Une autre proposition était « d’offrir du temps » et de mettre en place un congé payé pour l’engagement citoyen ou pour le bénévolat. Quel rôle doivent jouer les entreprises dans la vie démocratique ?

F.H. Il y a de plus en plus d’entreprises qui permettent d’avoir des congés. Il faudrait sûrement, comme pour les élus locaux, avoir un temps donné à ceux qui sont engagés durablement dans une association. Il faut donc sans doute donner une incitation aux entreprises et une valorisation dans les parcours professionnels pour les jeunes, ou les moins jeunes d’ailleurs, qui font un acte d’engagement citoyen.

A.A. Effectivement, pour moi, inciter les entreprises est très important. Il y a de plus en plus d’entreprises, notamment aux États-Unis et également en France, qui offrent un ou deux jours dans l’année pour une association. Les enjeux RSE se développent et incitent les entreprises à développer le mécénat de compétences auprès des associations, qui sont le nœud de l’engagement. C’est un engagement qui ne nécessite pas de CV, où l’on peut venir aider avec ses mains ou son cerveau et très vite gagner en responsabilité. Je pense que c’est un réel levier pour que les jeunes trouvent leur place, pour avoir un premier « réseau social » réel et pour développer leurs premières compétences.

En 2024, nous fêtons les vingt ans de Facebook. Les espoirs des origines ont fait long feu… Y a-t-il une manière d’allier intelligemment la technologie et la participation démocratique ?

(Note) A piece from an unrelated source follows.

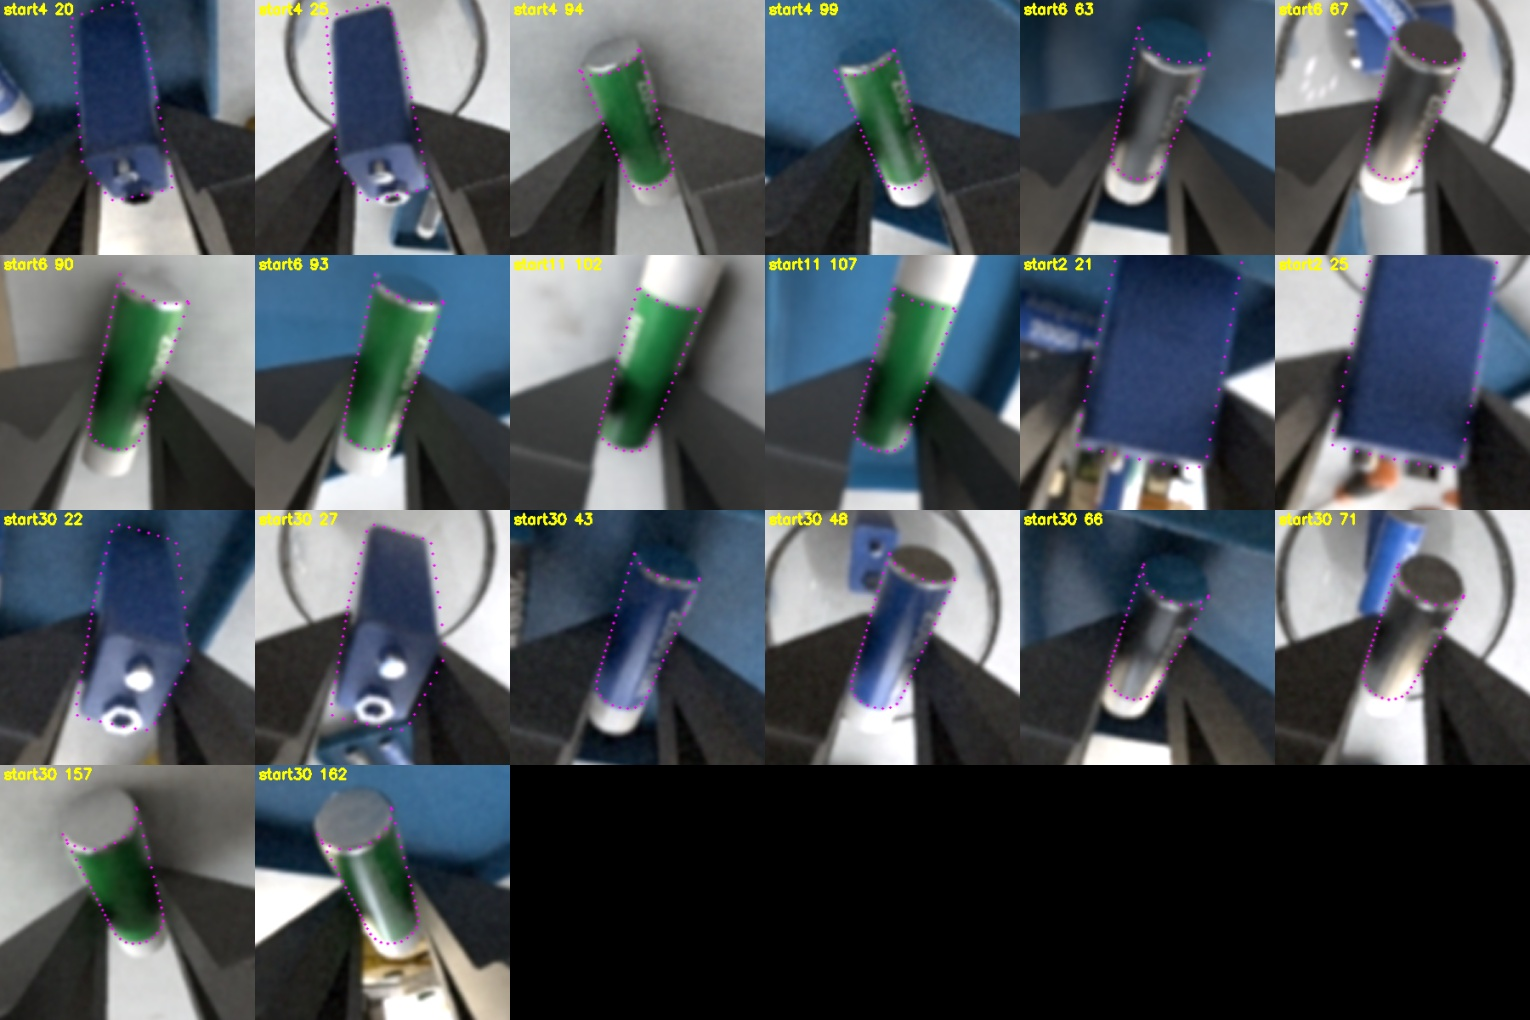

F.H. Certains n’utilisent que la technologie, et ce, avec efficacité. La « tiktokisation » de la vie publique existe. Je ne conteste pas ces formes-là, qui peuvent avoir leur intérêt, mais il ne faut pas réduire le débat politique à ça. La technologie a comme avantage de pouvoir mobiliser des gens très rapidement sur un événement, lancer un appel… Un certain nombre de mouvements sociaux se sont créés grâce à elle, mais je reste convaincu que l’humain reste nécessaire. Je suis inquiet quand je vois des gens qui ne parlent pas, ils ont une colère intérieure, mais ils ne l’expriment plus. Dès qu’on exprime, même son opposition, on cherche un contact, un rapport. Il faut miser sur l’engagement contre l’enfermement. Le risque majeur, c’est l’enfermement dans sa famille, dans son quartier, dans son réseau, y compris sur Internet ou sur les réseaux sociaux. L’intérêt est de parler à des gens qui ne pensent pas comme vous, qui n’ont pas votre âge, qui ne vivent pas dans votre quartier et qui vont vous raconter une histoire différente.

A.A. Je pense que la technologie est un super outil pour mobiliser, pour éduquer à la citoyenneté. Beaucoup de créateurs de contenu démocratisent des sujets de la vie politique, de l’histoire… En revanche, elle a ses limites. Il faut une éducation à la vie numérique pour les jeunes et les moins jeunes. Il est donc primordial d’enseigner qu’est-ce qu’une bonne information, comment on la traite, comment on la source, dans le but d’éviter le risque des fake news et de la désinformation.


Le projet Jeunesse( s ) du Cercle des économistes est le premier dispositif en France visant à intégrer pleinement les problématiques des jeunesses dans les réflexions économiques et les politiques publiques. En trois étapes, des jeunes encadrés d’experts des mondes académique, économique ou associatif, discutent, réfléchissent et coconstruisent des propositions concrètes, portées aux Rencontres Économiques d’Aix-en-Provence par une délégation de 150 jeunes. L’an dernier, 35 000 jeunes ont pris part au dispositif.